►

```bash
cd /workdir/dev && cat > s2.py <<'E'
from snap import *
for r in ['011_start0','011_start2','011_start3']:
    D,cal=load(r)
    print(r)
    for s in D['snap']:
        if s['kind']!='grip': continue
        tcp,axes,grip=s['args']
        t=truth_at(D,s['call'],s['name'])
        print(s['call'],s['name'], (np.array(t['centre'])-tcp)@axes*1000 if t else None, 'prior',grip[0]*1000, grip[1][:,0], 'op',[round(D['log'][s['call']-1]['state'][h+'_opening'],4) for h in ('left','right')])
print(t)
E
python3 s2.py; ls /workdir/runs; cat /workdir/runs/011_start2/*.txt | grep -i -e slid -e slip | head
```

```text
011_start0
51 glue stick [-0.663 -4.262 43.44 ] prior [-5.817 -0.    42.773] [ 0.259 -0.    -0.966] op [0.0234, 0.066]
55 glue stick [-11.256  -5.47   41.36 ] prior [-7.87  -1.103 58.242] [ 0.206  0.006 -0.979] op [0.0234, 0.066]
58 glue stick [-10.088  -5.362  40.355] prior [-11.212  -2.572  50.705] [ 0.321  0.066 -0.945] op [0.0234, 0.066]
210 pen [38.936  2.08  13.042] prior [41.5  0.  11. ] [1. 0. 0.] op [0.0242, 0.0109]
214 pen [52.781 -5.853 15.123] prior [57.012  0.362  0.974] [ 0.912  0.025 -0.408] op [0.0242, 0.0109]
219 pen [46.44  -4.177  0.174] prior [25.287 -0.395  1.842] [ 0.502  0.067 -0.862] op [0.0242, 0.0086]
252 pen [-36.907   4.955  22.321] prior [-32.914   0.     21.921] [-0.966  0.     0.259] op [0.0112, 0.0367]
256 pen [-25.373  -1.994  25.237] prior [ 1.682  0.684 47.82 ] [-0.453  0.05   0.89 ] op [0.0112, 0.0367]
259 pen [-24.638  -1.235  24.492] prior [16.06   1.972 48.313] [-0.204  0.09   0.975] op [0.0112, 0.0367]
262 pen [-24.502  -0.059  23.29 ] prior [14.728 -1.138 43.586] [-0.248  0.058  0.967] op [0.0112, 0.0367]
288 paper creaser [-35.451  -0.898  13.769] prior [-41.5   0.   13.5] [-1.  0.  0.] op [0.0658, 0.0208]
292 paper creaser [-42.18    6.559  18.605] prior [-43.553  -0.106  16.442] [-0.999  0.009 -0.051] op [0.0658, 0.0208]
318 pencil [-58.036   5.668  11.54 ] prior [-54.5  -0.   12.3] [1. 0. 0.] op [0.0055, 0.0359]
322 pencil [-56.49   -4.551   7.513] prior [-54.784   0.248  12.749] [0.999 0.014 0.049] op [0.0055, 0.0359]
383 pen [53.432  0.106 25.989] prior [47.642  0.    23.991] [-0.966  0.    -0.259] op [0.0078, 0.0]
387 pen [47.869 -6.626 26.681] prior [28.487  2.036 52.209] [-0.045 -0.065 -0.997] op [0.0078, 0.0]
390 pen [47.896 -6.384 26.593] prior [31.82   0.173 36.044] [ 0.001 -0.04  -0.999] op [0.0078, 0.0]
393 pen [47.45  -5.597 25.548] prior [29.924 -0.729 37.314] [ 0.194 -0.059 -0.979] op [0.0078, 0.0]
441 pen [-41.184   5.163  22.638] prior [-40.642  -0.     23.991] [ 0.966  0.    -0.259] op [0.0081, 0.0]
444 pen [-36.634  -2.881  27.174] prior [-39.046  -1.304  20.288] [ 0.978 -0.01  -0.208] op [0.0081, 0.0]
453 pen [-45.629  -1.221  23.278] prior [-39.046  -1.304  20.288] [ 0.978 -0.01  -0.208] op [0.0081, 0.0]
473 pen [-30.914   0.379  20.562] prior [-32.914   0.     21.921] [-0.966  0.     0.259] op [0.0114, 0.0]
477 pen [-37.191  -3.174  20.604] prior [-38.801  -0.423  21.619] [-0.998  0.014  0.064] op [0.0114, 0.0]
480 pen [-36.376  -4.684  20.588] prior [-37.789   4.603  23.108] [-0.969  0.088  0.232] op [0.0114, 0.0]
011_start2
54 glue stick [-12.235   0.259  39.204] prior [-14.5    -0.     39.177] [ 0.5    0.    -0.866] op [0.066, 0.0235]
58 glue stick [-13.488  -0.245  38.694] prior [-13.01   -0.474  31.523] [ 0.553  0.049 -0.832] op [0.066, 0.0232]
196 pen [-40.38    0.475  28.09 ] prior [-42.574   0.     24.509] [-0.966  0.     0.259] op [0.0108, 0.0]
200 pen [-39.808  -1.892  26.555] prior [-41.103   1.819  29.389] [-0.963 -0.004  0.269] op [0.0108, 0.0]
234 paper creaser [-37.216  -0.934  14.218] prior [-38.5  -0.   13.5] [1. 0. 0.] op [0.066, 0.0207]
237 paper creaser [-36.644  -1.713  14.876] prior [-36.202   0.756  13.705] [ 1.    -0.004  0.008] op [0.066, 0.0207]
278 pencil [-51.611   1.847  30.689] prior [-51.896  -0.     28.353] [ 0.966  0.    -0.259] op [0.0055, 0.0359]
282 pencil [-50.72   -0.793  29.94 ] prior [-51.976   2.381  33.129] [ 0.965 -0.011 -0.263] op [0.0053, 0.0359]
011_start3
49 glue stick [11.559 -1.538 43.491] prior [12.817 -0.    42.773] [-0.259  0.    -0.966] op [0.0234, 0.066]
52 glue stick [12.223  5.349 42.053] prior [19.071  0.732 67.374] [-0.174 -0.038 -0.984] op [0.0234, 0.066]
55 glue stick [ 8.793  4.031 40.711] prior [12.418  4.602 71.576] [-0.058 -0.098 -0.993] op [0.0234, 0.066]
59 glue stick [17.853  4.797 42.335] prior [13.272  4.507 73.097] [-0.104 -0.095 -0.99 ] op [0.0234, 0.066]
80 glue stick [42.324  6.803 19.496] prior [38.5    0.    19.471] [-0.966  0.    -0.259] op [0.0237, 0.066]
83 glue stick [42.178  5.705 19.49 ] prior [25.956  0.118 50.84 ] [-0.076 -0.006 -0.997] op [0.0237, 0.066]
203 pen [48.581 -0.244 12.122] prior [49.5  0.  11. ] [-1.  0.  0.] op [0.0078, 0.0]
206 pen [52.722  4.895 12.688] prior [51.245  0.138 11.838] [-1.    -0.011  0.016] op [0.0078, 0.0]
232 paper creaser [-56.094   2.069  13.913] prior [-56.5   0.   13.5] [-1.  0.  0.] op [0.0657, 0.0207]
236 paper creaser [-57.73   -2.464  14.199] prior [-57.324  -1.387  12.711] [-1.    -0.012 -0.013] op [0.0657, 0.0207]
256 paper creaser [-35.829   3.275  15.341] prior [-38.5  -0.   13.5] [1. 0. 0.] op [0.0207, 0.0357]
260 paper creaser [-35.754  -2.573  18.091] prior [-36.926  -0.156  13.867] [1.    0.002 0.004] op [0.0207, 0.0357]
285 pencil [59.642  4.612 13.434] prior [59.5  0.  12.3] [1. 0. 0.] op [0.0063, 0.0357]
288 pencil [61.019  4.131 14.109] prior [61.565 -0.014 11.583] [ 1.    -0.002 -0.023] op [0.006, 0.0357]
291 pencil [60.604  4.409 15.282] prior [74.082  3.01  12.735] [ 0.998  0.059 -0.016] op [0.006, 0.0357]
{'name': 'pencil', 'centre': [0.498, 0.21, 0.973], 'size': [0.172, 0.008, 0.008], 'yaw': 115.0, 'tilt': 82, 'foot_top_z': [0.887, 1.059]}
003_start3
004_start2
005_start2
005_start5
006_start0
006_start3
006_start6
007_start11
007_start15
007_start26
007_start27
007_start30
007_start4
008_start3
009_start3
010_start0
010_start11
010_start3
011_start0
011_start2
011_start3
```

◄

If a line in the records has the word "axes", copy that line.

        tcp,axes,grip=s['args']
        print(s['call'],s['name'], (np.array(t['centre'])-tcp)@axes*1000 if t else None, 'prior',grip[0]*1000, grip[1][:,0], 'op',[round(D['log'][s['call']-1]['state'][h+'_opening'],4) for h in ('left','right')])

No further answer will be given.